Heck, the pre-opening credits scene to the second episode has him threatening two of his own crew with charges of mutiny when they suggest he should try and take over the ship. THIS is the terrorist leader?

What would have added to this drama is if they changed a crucial part about Captain Janeway; make it that she wasn't Voyager's initial Captain but rather the First Officer.

Before you set that phaser to 'kill', hear me out.

Voyager's original First Officer was killed when they were flung to the other side of the galaxy so that's why Chakotay was able to fill that position. But suppose a different character was Captain and instead Commander Janeway is the first officer?

Here, Janeway would be involved with Starfleet Intelligence, not having served on a starship in maybe...five to seven years, taking part in this mission purely in an observational standpoint as her recent duties have had her focusing on defeating the Maquis. Yes, I know in the show Janeway was primarily a scientist but let's say she can be both.

So what a contrast. On one side you would have Janeway, a Commander who is forced to take the role of Captain even though she may be unprepared for it. On the other side, Chakotay, a man who was all but destined to be Captain but now back to being a subordinate. These two different personalities trying to work together to get their people home would have been really interesting to watch.

A Captain who is primarily an intelligence/science officer and maybe unprepared for her new position as leader of a crew of 150 and a First Officer who is probably more qualified to be in charge and has a more tactical way of getting things done.

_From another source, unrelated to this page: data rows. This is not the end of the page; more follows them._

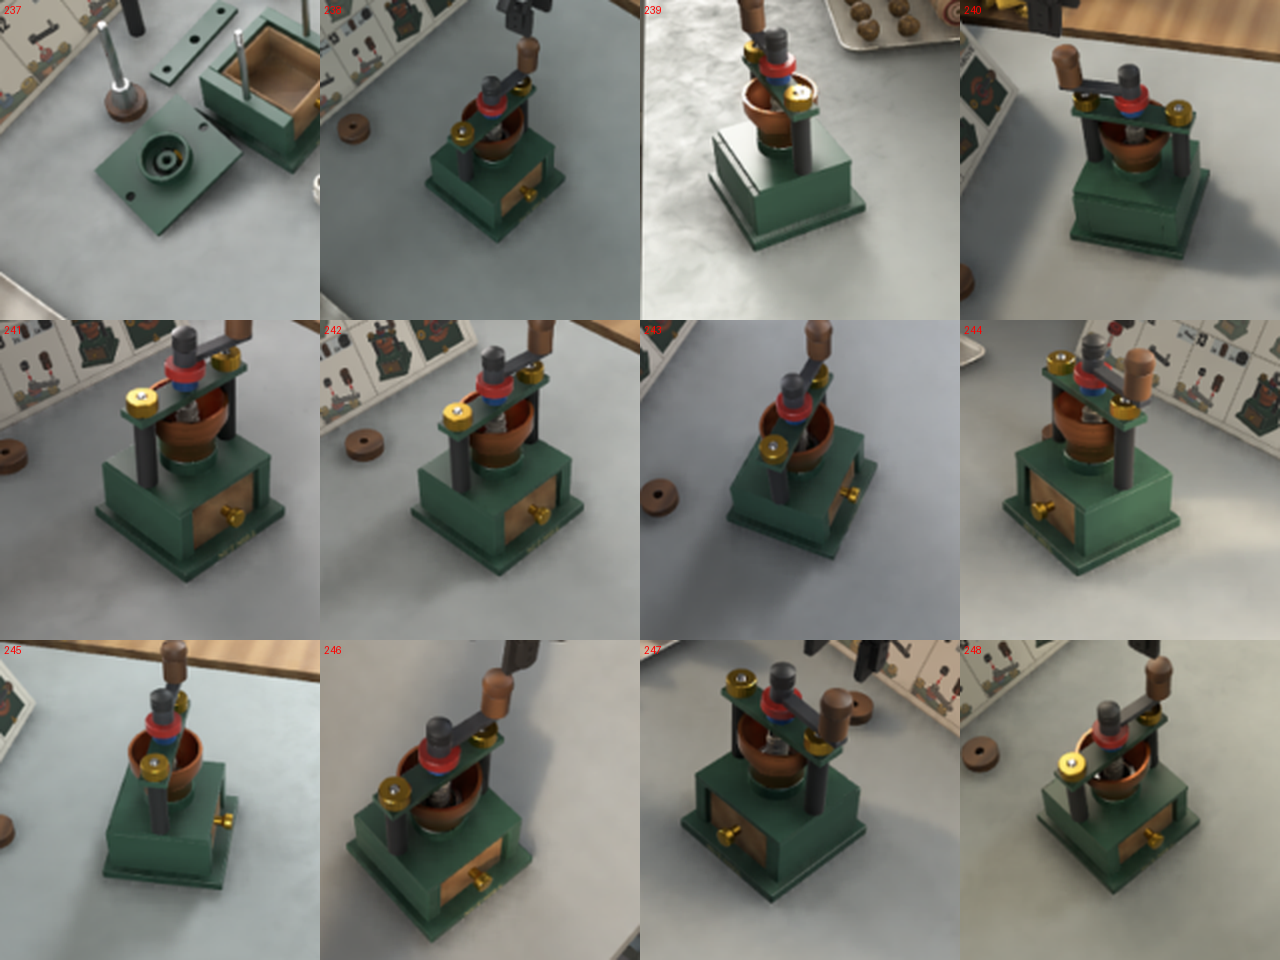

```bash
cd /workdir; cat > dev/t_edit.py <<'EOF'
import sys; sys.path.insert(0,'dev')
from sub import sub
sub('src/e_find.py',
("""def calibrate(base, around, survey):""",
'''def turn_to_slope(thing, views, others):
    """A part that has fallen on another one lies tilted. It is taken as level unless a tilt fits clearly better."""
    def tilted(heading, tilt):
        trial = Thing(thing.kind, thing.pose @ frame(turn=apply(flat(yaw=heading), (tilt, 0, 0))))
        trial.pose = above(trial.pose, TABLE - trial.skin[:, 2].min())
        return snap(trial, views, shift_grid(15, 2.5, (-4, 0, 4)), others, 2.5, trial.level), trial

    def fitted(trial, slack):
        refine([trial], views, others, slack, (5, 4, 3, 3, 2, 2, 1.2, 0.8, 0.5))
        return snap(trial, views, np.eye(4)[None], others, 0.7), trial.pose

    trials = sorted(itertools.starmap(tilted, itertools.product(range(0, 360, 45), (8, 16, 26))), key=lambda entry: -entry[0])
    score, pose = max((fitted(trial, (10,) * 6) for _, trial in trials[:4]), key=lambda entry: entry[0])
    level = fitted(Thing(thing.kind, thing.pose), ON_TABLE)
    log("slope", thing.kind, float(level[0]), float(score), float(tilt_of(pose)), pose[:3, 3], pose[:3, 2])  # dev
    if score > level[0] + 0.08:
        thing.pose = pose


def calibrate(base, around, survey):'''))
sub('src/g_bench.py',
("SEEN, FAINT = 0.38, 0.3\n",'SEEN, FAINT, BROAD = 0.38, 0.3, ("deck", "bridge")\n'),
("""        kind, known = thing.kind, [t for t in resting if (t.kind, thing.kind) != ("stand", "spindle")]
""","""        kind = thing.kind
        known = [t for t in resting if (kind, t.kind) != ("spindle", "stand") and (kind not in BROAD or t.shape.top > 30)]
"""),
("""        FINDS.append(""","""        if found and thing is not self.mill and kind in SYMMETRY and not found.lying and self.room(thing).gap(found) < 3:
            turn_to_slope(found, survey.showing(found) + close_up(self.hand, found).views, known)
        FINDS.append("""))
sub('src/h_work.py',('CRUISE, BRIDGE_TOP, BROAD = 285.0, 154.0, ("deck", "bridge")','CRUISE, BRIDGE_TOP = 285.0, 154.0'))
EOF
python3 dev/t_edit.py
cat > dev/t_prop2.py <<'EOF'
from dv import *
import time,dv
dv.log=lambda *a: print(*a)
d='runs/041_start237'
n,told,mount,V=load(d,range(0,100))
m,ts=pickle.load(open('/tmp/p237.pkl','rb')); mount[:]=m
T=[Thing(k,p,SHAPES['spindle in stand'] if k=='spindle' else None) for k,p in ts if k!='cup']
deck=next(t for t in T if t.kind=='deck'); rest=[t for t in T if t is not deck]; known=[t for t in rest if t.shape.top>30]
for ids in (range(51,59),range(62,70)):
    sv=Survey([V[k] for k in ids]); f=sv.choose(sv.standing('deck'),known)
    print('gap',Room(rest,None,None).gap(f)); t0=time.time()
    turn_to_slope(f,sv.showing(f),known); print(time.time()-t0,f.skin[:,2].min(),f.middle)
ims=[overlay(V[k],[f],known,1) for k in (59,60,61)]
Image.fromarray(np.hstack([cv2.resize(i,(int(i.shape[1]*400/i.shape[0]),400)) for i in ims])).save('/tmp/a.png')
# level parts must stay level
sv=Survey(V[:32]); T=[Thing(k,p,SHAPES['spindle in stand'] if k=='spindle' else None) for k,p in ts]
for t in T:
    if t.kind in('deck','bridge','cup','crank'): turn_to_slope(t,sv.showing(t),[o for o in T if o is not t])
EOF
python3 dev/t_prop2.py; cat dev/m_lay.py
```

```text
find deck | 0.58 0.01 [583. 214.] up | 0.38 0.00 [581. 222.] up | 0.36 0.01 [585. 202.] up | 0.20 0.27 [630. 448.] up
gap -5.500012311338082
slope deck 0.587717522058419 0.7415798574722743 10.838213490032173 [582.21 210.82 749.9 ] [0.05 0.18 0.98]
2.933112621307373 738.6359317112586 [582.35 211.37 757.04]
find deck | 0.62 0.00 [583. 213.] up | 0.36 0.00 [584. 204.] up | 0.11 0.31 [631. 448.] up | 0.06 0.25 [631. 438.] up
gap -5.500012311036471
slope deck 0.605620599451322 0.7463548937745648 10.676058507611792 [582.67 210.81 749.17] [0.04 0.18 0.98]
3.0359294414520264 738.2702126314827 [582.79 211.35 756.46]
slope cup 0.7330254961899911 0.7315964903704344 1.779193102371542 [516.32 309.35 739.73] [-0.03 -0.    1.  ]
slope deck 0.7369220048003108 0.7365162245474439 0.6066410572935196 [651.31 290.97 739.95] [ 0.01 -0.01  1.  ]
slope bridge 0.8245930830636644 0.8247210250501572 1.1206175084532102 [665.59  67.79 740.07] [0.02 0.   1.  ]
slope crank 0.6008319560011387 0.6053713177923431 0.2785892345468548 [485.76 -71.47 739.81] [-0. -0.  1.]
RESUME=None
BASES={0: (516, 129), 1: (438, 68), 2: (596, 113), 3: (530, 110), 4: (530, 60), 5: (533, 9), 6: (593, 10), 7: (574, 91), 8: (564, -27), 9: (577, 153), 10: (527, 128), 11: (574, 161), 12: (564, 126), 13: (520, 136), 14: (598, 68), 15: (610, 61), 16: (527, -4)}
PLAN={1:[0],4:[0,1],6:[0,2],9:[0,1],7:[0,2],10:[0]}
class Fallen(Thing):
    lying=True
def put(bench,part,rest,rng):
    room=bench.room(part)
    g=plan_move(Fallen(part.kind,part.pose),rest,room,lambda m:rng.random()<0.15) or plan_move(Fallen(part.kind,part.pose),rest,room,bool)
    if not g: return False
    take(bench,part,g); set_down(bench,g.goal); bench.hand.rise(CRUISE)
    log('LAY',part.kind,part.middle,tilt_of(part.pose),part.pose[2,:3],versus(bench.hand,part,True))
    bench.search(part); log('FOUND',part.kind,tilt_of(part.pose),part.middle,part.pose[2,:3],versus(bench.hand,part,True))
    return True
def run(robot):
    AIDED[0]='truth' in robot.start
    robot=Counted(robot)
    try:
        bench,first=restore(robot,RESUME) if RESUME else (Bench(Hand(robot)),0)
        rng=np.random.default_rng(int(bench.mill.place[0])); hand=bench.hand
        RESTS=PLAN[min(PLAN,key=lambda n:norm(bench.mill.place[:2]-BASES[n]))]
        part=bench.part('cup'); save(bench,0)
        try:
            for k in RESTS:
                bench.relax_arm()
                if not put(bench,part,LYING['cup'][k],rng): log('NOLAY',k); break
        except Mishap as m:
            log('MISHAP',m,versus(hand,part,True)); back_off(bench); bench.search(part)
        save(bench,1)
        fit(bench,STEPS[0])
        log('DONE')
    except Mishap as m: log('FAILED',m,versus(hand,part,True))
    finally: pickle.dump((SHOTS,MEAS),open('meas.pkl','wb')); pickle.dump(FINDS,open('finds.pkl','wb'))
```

It probably would have lead to better stories and not gotten Robert Beltran to be so openly critical about the series. Heck, I wasn't even on the show and I sympathize with his position.
Beltran was vocal about the writing while Voyager was on the air but perhaps the years have mellowed him out a little? Right now he's back to playing Chakotay on the animated series Star Trek: Prodigy.

I have no plans to watch that series but who knows, maybe that'll be the series to give the character the depth that he was worthy of.

"Potential character development? Finally, something to smile about!"